|(Thank you to the publisher and TLC Book Tours for providing me with a copy of this book!)|
The daughter of Greek immigrants, Daphne aspires to the American dream yet feels as if she's been sleepwalking through life. Caught between her family's old-world traditions and the demands of a modern career, she cannot seem to find her place.
Only her beloved grandmother on Erikousa, a magical island off the coast of Greece, knows her heart. Daphne's fondest memories are of times spent in the kitchen with Yia-yia, cooking and learning about the ancient myths. It was the thought of Yia-yia that consoled Daphne in the wake of her husband's unexpected death.
After years of struggling to raise her child and pay the bills, Daphne now has a successful restaurant, a growing reputation as a chef, and a wealthy fiance - everything she's ever wanted.
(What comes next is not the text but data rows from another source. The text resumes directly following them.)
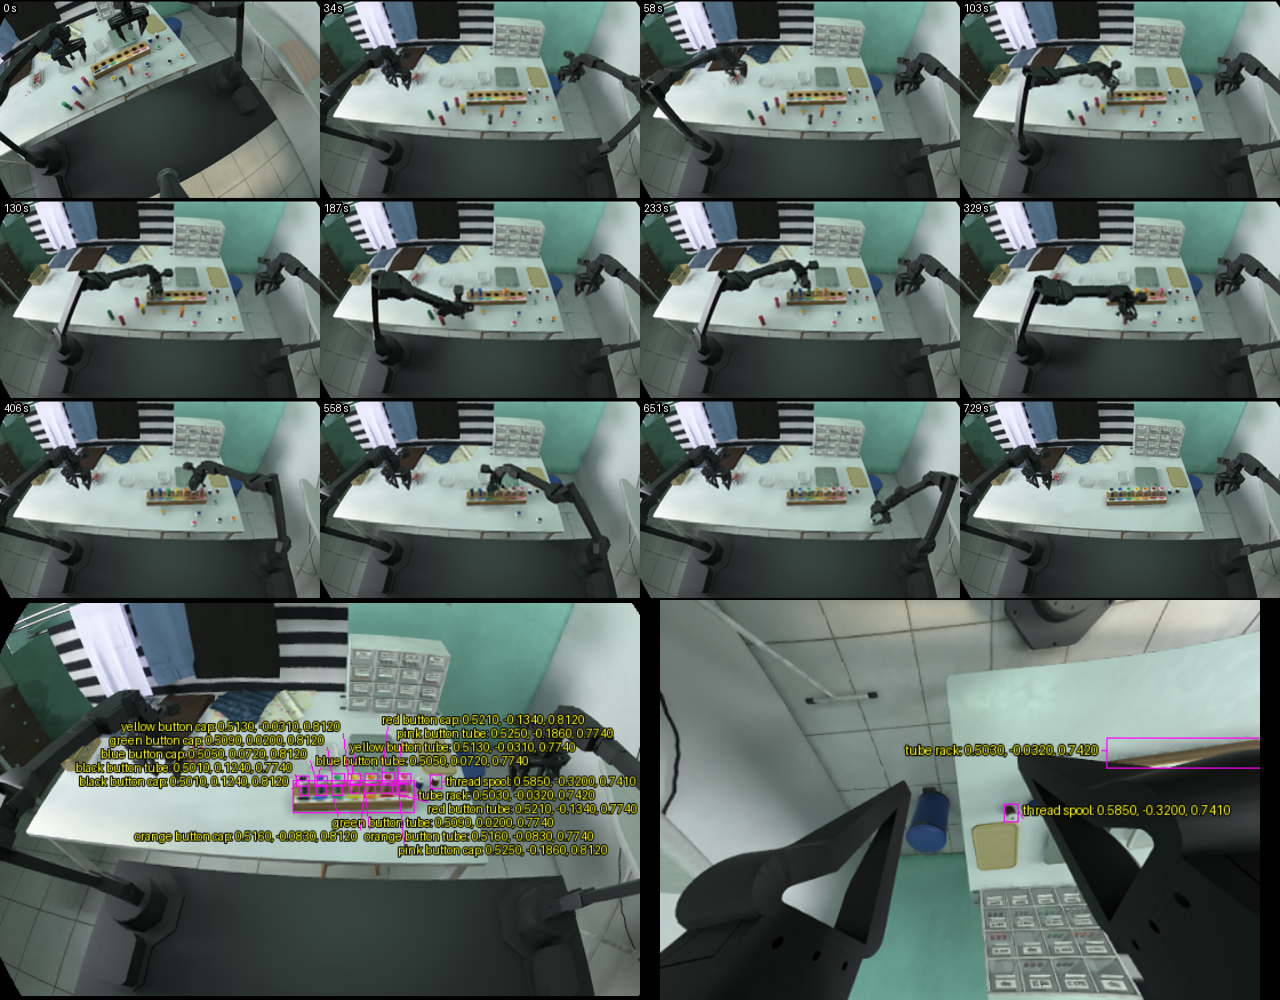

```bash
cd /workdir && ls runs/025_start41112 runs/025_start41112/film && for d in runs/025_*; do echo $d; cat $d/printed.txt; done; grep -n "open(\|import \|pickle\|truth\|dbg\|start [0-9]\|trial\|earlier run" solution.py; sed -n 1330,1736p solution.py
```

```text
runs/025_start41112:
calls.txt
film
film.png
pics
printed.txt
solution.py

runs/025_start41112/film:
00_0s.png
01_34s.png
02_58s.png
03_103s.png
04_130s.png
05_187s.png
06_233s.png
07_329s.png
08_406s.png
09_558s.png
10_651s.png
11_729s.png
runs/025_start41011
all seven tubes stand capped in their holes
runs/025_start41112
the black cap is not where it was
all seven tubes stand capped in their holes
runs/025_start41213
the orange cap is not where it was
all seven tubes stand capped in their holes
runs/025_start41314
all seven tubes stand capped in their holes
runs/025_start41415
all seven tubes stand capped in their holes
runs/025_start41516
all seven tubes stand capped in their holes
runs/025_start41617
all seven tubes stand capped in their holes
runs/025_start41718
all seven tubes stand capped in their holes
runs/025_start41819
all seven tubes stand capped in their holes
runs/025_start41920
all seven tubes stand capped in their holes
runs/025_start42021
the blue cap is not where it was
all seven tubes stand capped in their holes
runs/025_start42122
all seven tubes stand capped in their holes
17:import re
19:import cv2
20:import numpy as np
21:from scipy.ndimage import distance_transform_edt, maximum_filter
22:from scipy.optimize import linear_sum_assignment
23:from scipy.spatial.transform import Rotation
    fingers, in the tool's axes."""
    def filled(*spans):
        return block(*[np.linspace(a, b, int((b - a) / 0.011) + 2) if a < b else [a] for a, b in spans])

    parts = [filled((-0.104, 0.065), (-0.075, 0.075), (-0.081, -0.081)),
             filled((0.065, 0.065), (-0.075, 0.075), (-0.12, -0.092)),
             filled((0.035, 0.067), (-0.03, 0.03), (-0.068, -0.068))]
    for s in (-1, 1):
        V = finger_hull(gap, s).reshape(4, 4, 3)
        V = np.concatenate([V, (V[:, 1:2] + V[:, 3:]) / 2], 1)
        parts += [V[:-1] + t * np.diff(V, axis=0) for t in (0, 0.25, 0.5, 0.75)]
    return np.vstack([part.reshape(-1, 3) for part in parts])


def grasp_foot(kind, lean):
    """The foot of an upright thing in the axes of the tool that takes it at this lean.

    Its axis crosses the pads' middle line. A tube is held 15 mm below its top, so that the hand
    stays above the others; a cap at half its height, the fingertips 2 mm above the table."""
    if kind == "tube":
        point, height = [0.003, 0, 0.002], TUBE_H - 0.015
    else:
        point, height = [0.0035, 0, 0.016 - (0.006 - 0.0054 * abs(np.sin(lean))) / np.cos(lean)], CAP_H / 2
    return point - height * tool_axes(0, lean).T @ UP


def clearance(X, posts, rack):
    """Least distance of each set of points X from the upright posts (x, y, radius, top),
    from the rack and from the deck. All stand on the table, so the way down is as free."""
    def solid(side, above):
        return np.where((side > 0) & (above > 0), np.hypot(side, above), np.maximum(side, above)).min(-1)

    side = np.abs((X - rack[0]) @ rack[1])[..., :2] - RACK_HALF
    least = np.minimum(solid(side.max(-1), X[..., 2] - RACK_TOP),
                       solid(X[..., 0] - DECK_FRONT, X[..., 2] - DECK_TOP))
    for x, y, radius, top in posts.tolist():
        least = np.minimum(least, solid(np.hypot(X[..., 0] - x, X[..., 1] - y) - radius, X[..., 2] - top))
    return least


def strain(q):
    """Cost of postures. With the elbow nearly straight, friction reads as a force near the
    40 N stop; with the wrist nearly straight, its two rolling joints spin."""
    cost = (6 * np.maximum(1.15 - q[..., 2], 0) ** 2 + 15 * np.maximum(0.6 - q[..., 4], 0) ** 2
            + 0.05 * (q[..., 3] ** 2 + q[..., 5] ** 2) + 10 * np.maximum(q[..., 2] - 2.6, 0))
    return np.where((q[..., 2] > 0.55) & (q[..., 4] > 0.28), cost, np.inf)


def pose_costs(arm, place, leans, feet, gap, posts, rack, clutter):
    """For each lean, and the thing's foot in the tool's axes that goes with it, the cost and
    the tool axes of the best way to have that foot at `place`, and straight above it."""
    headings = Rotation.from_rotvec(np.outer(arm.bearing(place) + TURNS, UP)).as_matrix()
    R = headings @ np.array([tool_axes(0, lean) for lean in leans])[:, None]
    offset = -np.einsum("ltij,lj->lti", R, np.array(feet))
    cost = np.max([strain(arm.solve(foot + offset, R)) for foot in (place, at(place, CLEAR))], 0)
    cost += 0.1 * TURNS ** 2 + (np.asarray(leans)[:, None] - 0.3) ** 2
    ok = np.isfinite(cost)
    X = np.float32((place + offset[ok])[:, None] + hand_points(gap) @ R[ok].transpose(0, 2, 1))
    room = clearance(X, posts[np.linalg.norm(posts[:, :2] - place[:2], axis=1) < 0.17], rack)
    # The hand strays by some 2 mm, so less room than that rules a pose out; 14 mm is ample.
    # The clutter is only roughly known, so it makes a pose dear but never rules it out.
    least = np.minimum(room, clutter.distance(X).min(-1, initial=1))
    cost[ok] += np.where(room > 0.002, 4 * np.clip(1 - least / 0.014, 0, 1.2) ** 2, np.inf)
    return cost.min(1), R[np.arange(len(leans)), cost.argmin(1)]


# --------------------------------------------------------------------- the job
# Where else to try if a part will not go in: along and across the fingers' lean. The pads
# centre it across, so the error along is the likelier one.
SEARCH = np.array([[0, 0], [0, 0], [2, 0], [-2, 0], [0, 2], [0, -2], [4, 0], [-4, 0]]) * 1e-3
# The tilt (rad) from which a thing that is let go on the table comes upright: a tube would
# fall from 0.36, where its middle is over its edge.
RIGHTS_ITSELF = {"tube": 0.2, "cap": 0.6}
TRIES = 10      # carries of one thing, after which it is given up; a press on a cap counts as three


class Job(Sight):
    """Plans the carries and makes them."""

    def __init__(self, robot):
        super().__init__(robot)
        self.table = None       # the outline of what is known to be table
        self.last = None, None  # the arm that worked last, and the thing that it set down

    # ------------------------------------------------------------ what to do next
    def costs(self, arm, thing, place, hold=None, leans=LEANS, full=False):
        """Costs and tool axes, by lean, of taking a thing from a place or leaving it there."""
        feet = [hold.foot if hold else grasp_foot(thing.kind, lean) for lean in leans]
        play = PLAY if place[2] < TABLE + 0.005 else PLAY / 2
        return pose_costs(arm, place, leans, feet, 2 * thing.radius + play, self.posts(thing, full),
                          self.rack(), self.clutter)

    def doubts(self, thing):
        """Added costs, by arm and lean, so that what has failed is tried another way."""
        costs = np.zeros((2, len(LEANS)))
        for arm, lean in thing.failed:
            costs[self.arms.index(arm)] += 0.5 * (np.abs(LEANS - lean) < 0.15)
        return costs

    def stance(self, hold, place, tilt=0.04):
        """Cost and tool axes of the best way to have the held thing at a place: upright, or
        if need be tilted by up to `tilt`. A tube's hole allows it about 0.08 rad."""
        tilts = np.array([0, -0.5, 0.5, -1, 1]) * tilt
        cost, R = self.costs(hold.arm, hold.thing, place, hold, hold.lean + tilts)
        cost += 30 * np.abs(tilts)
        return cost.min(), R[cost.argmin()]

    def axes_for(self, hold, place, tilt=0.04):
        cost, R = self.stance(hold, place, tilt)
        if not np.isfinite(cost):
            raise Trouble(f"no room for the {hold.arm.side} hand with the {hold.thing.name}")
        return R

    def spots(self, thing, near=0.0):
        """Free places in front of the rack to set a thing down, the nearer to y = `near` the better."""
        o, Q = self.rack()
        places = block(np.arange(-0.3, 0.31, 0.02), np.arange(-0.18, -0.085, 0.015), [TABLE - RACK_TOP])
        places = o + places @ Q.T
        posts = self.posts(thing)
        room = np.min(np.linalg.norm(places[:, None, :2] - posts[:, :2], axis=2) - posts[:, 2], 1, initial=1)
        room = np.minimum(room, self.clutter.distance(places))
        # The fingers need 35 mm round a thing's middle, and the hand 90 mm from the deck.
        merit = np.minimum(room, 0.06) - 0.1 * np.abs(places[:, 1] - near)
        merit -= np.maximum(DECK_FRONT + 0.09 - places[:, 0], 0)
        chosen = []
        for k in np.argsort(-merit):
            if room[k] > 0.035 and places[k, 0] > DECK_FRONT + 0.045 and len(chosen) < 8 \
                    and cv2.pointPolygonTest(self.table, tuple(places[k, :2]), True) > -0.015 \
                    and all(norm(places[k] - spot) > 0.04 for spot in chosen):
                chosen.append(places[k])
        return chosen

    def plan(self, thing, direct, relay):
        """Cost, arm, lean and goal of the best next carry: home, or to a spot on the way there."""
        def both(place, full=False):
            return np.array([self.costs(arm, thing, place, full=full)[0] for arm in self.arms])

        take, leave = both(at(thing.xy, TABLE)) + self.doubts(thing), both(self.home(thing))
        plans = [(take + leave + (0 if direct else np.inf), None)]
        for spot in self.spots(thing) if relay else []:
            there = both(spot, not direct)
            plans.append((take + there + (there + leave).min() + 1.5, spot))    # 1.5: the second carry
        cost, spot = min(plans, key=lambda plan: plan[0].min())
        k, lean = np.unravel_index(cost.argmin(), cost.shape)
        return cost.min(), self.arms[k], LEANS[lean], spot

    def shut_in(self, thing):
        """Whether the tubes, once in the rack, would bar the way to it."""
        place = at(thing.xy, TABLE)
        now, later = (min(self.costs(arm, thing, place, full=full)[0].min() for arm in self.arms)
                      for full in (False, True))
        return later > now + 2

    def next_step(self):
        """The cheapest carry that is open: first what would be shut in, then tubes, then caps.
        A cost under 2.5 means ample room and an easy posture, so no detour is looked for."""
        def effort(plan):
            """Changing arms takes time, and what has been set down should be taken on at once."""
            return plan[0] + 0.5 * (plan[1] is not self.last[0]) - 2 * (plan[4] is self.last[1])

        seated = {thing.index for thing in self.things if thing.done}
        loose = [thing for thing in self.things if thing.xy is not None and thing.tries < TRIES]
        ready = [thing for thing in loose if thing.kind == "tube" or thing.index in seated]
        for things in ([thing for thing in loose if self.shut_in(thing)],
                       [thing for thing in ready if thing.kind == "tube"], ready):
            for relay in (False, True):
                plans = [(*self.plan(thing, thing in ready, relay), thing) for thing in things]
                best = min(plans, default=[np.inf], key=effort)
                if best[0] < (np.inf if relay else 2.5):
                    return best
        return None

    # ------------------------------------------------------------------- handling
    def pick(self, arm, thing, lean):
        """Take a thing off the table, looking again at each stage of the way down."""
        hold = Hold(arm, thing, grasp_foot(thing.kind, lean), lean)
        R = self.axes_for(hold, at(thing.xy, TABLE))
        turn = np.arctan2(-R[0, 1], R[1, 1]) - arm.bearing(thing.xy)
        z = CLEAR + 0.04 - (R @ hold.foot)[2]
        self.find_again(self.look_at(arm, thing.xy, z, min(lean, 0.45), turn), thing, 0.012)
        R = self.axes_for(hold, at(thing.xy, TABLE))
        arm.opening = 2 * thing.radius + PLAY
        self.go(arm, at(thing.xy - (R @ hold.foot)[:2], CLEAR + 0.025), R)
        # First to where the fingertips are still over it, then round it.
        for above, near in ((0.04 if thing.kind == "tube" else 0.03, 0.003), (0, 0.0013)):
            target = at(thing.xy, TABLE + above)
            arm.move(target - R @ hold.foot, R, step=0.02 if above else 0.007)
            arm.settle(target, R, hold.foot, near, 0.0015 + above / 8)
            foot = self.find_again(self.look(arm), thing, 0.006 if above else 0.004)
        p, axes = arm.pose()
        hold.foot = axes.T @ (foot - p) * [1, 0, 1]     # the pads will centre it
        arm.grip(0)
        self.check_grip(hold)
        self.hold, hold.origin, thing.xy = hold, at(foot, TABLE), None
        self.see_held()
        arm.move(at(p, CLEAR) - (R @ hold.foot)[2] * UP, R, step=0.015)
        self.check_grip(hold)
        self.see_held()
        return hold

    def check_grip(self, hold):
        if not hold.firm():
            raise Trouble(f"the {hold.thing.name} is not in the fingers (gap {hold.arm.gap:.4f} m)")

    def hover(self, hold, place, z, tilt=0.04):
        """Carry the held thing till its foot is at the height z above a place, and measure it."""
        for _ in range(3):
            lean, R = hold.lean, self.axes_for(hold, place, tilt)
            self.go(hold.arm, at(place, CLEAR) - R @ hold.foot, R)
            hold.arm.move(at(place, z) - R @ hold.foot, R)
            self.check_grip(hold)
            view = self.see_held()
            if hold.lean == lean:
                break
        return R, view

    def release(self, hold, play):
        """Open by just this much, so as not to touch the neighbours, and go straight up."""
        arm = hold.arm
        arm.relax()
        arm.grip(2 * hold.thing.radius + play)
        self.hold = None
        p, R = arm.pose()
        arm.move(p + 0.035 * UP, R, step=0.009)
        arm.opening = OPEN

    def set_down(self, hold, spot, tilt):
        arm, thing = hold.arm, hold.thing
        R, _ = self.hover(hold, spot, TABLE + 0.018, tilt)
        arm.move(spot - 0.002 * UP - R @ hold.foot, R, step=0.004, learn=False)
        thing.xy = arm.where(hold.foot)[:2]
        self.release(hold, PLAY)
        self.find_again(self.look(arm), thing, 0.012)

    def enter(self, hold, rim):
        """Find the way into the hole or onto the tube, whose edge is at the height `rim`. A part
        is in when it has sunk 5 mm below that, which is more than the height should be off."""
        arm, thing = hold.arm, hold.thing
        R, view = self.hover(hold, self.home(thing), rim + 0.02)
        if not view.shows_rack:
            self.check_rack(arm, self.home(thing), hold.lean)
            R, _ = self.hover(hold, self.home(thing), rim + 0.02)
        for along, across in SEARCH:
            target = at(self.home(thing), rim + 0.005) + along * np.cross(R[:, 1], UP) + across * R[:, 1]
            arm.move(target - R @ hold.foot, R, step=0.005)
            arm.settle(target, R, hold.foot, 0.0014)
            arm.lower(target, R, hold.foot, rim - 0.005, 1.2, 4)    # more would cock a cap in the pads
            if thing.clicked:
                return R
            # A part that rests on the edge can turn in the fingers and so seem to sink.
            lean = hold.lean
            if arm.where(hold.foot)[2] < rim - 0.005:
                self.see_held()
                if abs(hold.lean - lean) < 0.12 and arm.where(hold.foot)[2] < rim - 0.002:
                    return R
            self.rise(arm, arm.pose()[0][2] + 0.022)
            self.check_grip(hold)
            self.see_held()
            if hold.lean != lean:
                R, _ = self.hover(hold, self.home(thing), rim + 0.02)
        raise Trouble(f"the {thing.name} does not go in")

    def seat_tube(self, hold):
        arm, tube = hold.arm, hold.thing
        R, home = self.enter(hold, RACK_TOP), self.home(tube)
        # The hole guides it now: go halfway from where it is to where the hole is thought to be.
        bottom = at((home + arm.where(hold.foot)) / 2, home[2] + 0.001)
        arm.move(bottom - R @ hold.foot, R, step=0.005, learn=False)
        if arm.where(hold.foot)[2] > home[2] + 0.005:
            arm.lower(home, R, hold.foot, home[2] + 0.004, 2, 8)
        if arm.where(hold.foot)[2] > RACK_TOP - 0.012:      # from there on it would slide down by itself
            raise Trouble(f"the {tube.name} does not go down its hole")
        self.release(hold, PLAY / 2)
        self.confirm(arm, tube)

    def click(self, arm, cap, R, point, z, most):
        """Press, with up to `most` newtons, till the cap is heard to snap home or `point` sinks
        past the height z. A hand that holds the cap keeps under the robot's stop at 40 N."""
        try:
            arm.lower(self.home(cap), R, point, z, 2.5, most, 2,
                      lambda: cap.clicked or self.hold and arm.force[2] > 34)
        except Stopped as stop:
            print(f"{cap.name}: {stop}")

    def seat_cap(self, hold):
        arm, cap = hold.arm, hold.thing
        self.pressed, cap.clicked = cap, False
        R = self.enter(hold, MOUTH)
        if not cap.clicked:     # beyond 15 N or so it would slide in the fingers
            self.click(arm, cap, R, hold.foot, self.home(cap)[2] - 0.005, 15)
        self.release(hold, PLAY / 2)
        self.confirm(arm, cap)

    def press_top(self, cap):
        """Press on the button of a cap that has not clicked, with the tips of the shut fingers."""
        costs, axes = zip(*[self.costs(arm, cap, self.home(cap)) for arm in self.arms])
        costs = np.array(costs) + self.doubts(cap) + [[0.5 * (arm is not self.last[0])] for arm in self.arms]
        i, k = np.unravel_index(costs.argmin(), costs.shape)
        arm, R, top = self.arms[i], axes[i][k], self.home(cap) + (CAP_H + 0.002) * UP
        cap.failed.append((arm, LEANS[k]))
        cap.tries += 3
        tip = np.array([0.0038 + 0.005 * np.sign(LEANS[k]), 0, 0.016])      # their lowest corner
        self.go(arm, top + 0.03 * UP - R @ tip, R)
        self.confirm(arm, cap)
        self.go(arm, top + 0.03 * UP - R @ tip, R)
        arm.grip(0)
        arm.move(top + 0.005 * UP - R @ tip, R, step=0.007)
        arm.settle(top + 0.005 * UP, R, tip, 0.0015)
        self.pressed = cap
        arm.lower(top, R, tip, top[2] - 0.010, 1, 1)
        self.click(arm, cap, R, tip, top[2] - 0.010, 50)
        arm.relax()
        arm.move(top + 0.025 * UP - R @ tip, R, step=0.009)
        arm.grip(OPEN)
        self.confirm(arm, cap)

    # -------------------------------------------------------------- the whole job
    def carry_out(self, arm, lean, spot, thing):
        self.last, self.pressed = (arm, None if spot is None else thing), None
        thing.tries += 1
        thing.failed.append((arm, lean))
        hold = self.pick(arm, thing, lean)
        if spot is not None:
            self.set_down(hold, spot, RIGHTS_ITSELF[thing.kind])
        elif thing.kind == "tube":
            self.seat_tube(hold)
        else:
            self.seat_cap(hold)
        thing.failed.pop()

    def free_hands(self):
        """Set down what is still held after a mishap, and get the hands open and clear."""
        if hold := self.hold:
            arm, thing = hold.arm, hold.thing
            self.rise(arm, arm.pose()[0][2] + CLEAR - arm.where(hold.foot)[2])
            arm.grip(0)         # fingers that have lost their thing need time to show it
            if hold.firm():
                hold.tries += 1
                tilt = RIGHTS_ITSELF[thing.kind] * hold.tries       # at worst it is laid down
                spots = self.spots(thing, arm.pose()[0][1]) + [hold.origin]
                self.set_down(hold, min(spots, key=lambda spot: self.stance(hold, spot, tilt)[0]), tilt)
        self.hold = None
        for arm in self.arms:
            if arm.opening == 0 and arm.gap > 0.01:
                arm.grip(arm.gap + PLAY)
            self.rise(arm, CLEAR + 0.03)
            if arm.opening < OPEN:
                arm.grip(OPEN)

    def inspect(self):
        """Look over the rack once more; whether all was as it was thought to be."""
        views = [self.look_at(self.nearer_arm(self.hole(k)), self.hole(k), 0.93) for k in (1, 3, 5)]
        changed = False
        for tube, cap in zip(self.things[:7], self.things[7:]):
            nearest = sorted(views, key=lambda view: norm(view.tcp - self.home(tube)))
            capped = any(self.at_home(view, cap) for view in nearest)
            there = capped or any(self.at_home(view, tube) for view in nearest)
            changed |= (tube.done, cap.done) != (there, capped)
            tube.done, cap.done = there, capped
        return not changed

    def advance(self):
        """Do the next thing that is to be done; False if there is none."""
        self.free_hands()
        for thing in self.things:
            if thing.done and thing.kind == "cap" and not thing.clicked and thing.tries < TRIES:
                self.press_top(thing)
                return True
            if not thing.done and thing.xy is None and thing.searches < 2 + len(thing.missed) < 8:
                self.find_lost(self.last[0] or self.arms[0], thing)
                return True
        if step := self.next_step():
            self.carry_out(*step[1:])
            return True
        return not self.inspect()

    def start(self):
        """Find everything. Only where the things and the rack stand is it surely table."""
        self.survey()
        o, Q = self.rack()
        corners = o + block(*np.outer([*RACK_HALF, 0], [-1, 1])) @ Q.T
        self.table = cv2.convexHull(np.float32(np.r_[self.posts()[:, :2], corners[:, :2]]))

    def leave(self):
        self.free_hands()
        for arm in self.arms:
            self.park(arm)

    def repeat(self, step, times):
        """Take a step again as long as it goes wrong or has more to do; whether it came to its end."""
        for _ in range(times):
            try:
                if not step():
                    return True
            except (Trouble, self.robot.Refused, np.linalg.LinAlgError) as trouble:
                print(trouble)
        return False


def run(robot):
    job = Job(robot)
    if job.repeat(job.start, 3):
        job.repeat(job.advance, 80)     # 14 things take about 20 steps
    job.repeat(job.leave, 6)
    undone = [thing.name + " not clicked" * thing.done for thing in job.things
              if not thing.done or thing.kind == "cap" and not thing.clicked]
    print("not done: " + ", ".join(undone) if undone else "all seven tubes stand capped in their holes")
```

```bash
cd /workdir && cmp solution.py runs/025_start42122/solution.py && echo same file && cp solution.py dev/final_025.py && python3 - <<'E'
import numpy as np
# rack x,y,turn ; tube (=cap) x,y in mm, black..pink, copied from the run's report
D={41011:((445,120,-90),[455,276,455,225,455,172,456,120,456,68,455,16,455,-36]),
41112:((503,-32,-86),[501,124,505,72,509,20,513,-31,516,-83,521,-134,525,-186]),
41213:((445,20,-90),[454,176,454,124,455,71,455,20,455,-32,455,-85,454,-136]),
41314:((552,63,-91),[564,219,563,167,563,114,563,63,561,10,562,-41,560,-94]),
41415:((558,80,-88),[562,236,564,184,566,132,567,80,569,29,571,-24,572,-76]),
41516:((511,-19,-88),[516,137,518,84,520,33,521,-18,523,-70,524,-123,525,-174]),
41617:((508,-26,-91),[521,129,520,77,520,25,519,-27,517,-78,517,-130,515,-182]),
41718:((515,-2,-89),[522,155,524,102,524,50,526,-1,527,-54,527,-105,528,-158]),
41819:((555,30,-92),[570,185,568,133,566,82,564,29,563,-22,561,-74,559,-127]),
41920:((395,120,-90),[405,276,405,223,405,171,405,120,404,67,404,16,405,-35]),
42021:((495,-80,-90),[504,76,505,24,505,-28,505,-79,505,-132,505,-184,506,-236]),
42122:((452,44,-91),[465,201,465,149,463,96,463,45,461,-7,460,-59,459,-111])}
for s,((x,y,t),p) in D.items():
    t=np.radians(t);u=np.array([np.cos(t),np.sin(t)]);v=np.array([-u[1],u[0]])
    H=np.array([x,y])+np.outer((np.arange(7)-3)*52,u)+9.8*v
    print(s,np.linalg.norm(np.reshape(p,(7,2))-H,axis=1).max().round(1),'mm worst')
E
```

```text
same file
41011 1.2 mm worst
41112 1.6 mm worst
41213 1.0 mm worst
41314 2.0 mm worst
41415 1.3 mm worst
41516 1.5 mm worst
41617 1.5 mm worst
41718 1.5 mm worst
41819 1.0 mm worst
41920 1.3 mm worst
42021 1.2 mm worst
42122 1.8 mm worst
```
But across the ocean, Yia-yia can see through the storybook perfect of Daphne's new life, and now she is calling her back to Erikousa. She has secrets about the past to share with her granddaughter - stories from the war, of loyalty and bravery in the face of death. She also has one last lesson to teach her: that security is not love, and that her life can be filled with meaning again.
I've never been to Greece, but after reading this book I feel as I've been there now. There are vivid descriptions of a country so beautiful, it makes me want to book a flight there TODAY!! Luckily, I have a Greek friend who resides in Athens (we were flatmates in grad school) and she's invited me a number of times to come visit - after reading this book, I just may have to take her up on her offer.
When The Cypress Whispers is the story of a woman struggling to figure out what it is she truly wants from life. On the surface, Daphne's life is picture perfect, but once you dig a little deeper you begin to realize that this woman's life is a lot messier than you would have thought. So, when she gets lured to visit her grandmother and a country she loves, Daphne can't help but return to a life she left behind. This time round she has a daughter to accompany her and to teach all of their family and cultural traditions to.
The story is fairly predictable, which makes it rather unexciting to read at times. I found the characters to be a bit stereotypical in their actions and wasn't really rooting for any of them. The only highlights of the book were the descriptions of the island and the food. It was kind of interesting the way that Corporon attempted to insert myths and legends into the storyline, but in the end it really didn't seem to elevate it much. Overall, this book did make me appreciate the obvious love for Greece that the author has, but that's pretty much it.